Мегрэ и Долговязая - Сименон Жорж. Страница 1

Жорж Сименон

«Мегрэ и Долговязая»

Глава 1

где Мегрэ встречает старую знакомую, покончившую со своей прежней жизнью, и где речь идет о Фреде Унылом, а также о трупе, им, вероятно, обнаруженном

На бланке, который дежурный предложил заполнить посетительнице, а потом отнес Мегрэ, было написано:

«Эрнестина, по прозвищу Долговязая (в прошлом Мику, в настоящее время Жюсьом), которую Вы 17 лет назад арестовали на улице Луны, убедительно просит срочно принять ее по весьма важному делу».

Мегрэ украдкой взглянул на старого Жозефа, чтобы удостовериться, читал ли тот записку, но седовласый служащий оставался невозмутимым. Вероятно, только он из всех работников уголовной полиции в то утро не снял пиджак и впервые за долгие годы комиссар подумал, зачем такого почтенного человека заставляют носить на шее тяжелую цепь с огромной медалью.

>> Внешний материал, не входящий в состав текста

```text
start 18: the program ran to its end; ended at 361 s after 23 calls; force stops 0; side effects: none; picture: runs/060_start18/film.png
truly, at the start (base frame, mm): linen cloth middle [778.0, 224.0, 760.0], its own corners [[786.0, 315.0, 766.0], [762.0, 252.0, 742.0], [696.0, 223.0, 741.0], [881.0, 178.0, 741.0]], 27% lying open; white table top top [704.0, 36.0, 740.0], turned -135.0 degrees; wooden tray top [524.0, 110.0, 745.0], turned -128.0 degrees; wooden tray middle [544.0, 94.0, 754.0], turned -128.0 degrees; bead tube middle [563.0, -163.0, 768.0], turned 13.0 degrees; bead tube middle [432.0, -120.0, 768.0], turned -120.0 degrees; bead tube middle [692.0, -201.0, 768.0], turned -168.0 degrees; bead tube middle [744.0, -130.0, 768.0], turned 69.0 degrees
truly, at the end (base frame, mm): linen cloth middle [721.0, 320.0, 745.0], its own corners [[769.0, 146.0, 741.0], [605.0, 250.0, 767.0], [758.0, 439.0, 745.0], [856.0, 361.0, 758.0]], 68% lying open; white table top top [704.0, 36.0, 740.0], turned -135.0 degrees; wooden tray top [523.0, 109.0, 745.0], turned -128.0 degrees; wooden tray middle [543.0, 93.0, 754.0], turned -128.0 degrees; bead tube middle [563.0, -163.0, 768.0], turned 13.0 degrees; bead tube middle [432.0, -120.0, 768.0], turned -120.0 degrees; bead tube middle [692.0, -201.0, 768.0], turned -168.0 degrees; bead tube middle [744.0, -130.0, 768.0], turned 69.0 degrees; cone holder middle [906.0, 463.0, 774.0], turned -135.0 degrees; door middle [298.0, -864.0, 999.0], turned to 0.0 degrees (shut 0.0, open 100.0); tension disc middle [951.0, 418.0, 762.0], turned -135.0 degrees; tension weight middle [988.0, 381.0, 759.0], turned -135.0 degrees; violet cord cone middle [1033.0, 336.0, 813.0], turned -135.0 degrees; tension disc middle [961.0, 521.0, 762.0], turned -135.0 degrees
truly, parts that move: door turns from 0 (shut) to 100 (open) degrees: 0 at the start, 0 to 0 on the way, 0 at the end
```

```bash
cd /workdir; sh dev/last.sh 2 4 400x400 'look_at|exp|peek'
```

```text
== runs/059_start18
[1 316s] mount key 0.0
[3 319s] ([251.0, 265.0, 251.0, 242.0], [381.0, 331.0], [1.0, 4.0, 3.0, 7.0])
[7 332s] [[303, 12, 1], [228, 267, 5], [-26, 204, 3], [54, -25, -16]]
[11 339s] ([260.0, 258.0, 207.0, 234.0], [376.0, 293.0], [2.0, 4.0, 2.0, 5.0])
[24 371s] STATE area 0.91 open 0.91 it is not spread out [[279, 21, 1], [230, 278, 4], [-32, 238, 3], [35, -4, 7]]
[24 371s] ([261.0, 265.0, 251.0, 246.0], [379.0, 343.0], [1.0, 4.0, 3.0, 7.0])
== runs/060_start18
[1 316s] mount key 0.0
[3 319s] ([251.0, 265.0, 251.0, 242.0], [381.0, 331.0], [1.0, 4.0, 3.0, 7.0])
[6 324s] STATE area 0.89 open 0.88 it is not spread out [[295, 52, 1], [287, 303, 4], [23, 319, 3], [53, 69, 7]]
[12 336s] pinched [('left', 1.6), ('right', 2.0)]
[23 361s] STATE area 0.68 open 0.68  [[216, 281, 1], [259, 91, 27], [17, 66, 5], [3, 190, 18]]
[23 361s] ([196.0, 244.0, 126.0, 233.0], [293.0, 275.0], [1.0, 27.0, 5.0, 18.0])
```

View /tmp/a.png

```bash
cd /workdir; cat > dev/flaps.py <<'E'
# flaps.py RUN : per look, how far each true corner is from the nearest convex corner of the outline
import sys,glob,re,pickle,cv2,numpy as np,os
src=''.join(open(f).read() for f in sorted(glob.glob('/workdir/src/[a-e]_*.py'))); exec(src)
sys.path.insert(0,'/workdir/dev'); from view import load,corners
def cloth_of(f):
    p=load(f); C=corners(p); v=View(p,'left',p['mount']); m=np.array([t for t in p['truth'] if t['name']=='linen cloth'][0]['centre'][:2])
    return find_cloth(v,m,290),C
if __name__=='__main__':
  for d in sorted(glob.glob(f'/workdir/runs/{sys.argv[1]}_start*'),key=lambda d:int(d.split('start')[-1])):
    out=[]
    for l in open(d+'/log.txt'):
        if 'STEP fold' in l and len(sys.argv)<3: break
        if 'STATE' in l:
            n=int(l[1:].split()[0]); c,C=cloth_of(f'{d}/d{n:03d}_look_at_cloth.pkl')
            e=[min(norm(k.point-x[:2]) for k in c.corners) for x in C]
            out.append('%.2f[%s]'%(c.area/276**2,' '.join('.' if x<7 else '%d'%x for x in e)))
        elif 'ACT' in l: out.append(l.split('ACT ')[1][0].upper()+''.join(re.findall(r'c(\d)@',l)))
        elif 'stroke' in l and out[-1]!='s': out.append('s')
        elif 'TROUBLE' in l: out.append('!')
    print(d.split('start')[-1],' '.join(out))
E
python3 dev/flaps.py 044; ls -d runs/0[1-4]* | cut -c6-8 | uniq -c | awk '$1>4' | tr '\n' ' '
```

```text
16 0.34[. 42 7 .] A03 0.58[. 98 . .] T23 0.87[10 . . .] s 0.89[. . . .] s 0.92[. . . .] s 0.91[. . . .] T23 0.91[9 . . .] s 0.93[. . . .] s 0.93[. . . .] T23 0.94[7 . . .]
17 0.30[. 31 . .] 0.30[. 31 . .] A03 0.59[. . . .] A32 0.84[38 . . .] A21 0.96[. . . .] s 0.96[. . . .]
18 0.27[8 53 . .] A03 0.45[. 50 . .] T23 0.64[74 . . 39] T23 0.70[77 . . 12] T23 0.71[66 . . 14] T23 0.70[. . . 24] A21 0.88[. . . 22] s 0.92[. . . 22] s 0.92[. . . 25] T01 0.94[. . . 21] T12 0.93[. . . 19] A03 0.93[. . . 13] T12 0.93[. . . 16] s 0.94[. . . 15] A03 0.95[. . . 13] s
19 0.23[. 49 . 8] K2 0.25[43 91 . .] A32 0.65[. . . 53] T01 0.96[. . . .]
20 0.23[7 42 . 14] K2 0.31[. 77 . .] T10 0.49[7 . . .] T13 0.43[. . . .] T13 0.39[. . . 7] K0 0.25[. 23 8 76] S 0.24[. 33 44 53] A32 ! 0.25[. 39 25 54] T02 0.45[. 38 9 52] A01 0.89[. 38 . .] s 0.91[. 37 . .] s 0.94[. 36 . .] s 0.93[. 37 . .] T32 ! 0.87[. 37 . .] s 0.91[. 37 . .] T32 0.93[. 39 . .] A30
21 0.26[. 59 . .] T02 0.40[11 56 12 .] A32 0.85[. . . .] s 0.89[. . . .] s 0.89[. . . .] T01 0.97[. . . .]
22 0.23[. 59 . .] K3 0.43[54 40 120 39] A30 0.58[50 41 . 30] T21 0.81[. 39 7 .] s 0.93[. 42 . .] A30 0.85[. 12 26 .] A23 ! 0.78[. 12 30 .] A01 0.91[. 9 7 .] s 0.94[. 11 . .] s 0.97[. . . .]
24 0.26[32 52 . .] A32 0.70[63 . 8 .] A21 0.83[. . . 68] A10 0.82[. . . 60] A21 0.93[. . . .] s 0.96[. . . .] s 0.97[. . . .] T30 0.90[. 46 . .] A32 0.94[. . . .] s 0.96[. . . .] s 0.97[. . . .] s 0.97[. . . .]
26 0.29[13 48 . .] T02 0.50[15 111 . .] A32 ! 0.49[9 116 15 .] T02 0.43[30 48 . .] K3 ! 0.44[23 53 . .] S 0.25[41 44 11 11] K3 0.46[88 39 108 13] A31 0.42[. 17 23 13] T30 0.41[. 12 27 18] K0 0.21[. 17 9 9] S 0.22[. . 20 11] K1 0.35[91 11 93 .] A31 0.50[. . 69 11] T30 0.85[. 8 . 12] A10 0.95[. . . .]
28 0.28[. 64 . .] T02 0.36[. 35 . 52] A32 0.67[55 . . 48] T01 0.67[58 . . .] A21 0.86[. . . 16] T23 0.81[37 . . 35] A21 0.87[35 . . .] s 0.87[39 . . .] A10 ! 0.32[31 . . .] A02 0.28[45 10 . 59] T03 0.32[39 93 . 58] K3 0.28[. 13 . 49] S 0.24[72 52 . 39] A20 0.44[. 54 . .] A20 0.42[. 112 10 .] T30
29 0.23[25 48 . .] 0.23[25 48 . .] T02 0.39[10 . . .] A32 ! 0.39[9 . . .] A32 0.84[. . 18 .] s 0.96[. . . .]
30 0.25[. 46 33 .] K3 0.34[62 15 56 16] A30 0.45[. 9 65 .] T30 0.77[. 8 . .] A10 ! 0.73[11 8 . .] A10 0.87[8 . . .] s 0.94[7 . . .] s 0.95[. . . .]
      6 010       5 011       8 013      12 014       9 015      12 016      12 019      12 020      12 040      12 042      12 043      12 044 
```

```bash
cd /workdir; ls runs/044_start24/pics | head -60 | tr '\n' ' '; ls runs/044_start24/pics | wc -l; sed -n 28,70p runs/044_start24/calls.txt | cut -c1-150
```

Бывают дни, когда вдруг начинаешь задавать себе такие нелепые вопросы. Возможно, виной тому было жаркое лето. А может быть, близость отпуска. Добрая половина инспекторов уже отдыхала на взморье или в деревне. Люка ходил в панаме, удивительно напоминавшей палатку туземцев или абажур. Начальник полиции, как и каждое лето, отбыл в Пиренеи.

До прихода Жозефа Мегрэ пристально следил за осой, которая кружилась под потолком, неизменно тыкаясь в него в одном и том же месте, что мешало Мегрэ настроиться на серьезный лад. Через настежь открытые окна в кабинет врывался шум парижских улиц.

— Пьяная? — спросил Мегрэ у дежурного.

— Кажется, нет, месье Мегрэ.

Случалось, что женщины определенного типа, изрядно выпивши, испытывали необходимость излить душу в полиции.

— Нервничает?

— Она спросила, долго ли ей придется ждать, а я ответил, что даже не знаю, примете ли вы ее. Тогда она села в углу зала ожидания и уткнулась в газету.

Мегрэ не мог припомнить ни фамилии Мику, ни Жюсьом, ни прозвища Долговязая, но в его памяти отчетливо сохранилась сцена на улице Луны в такой же, как сегодня, жаркий день, когда асфальт тает под ногами, наполняя Париж запахом плавленой смолы.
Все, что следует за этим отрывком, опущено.